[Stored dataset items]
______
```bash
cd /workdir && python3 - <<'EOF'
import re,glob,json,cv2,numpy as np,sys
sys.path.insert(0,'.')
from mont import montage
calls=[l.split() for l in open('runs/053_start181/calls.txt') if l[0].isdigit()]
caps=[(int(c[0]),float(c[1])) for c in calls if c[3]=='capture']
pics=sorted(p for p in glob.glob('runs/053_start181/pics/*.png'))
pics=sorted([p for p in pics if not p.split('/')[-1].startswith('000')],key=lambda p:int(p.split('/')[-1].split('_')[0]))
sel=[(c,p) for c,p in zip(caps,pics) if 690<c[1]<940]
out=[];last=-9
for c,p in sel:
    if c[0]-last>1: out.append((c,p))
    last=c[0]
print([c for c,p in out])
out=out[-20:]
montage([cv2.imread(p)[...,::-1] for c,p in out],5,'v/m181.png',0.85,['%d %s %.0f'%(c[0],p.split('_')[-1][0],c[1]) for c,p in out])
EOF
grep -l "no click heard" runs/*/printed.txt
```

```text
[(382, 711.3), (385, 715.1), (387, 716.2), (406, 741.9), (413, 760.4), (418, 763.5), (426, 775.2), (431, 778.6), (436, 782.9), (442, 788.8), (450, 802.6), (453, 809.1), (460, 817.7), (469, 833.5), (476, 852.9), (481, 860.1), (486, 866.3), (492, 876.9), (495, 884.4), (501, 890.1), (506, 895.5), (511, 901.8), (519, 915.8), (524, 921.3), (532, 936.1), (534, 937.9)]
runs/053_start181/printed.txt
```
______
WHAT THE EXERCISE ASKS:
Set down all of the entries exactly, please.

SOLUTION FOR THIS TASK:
```bash
cd /workdir && python3 - <<'EOF'
import re,glob,json,cv2,numpy as np,sys
sys.path.insert(0,'.')
from mont import montage
calls=[l.split() for l in open('runs/053_start181/calls.txt') if l[0].isdigit()]
caps=[(int(c[0]),float(c[1])) for c in calls if c[3]=='capture']
pics=sorted(p for p in glob.glob('runs/053_start181/pics/*.png'))
pics=sorted([p for p in pics if not p.split('/')[-1].startswith('000')],key=lambda p:int(p.split('/')[-1].split('_')[0]))
sel=[(c,p) for c,p in zip(caps,pics) if 690<c[1]<940]
out=[];last=-9
for c,p in sel:
    if c[0]-last>1: out.append((c,p))
    last=c[0]
print([c for c,p in out])
out=out[-20:]
montage([cv2.imread(p)[...,::-1] for c,p in out],5,'v/m181.png',0.85,['%d %s %.0f'%(c[0],p.split('_')[-1][0],c[1]) for c,p in out])
EOF
grep -l "no click heard" runs/*/printed.txt
```

```text
[(382, 711.3), (385, 715.1), (387, 716.2), (406, 741.9), (413, 760.4), (418, 763.5), (426, 775.2), (431, 778.6), (436, 782.9), (442, 788.8), (450, 802.6), (453, 809.1), (460, 817.7), (469, 833.5), (476, 852.9), (481, 860.1), (486, 866.3), (492, 876.9), (495, 884.4), (501, 890.1), (506, 895.5), (511, 901.8), (519, 915.8), (524, 921.3), (532, 936.1), (534, 937.9)]
runs/053_start181/printed.txt
```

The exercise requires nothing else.